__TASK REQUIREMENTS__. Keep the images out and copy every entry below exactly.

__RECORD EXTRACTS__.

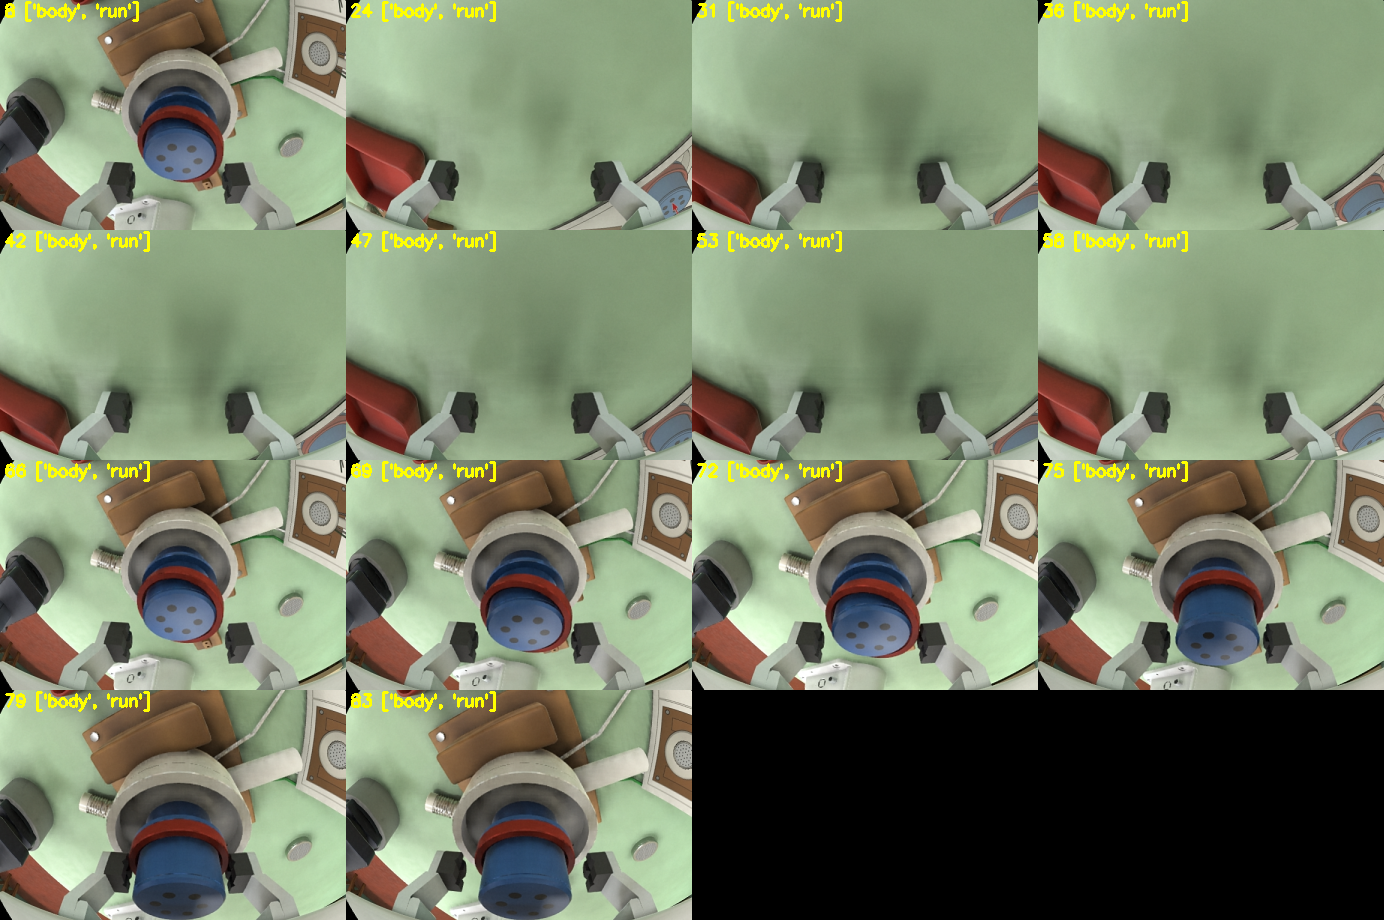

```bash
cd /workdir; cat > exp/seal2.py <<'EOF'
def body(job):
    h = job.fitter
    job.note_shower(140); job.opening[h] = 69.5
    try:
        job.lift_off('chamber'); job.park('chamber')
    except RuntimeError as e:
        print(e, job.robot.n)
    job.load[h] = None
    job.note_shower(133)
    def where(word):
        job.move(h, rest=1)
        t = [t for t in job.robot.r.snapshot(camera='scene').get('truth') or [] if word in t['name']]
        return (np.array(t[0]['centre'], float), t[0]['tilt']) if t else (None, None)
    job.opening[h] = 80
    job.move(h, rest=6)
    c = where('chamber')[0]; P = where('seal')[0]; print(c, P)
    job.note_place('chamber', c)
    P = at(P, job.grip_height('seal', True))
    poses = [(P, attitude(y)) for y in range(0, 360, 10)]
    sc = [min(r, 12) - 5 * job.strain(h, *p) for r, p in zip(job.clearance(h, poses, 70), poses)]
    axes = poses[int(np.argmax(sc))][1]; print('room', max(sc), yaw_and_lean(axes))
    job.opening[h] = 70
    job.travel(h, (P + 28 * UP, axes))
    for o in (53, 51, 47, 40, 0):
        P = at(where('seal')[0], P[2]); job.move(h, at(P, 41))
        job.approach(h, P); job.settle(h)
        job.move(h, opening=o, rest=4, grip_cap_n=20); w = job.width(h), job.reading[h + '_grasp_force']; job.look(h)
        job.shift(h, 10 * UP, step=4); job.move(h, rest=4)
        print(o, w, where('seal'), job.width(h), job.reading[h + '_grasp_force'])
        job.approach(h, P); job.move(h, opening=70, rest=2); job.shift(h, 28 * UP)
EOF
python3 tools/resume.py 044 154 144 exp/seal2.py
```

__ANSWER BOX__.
```bash
cd /workdir; cat > exp/seal2.py <<'EOF'
def body(job):
    h = job.fitter
    job.note_shower(140); job.opening[h] = 69.5
    try:
        job.lift_off('chamber'); job.park('chamber')
    except RuntimeError as e:
        print(e, job.robot.n)
    job.load[h] = None
    job.note_shower(133)
    def where(word):
        job.move(h, rest=1)
        t = [t for t in job.robot.r.snapshot(camera='scene').get('truth') or [] if word in t['name']]
        return (np.array(t[0]['centre'], float), t[0]['tilt']) if t else (None, None)
    job.opening[h] = 80
    job.move(h, rest=6)
    c = where('chamber')[0]; P = where('seal')[0]; print(c, P)
    job.note_place('chamber', c)
    P = at(P, job.grip_height('seal', True))
    poses = [(P, attitude(y)) for y in range(0, 360, 10)]
    sc = [min(r, 12) - 5 * job.strain(h, *p) for r, p in zip(job.clearance(h, poses, 70), poses)]
    axes = poses[int(np.argmax(sc))][1]; print('room', max(sc), yaw_and_lean(axes))
    job.opening[h] = 70
    job.travel(h, (P + 28 * UP, axes))
    for o in (53, 51, 47, 40, 0):
        P = at(where('seal')[0], P[2]); job.move(h, at(P, 41))
        job.approach(h, P); job.settle(h)
        job.move(h, opening=o, rest=4, grip_cap_n=20); w = job.width(h), job.reading[h + '_grasp_force']; job.look(h)
        job.shift(h, 10 * UP, step=4); job.move(h, rest=4)
        print(o, w, where('seal'), job.width(h), job.reading[h + '_grasp_force'])
        job.approach(h, P); job.move(h, opening=70, rest=2); job.shift(h, 28 * UP)
EOF
python3 tools/resume.py 044 154 144 exp/seal2.py
```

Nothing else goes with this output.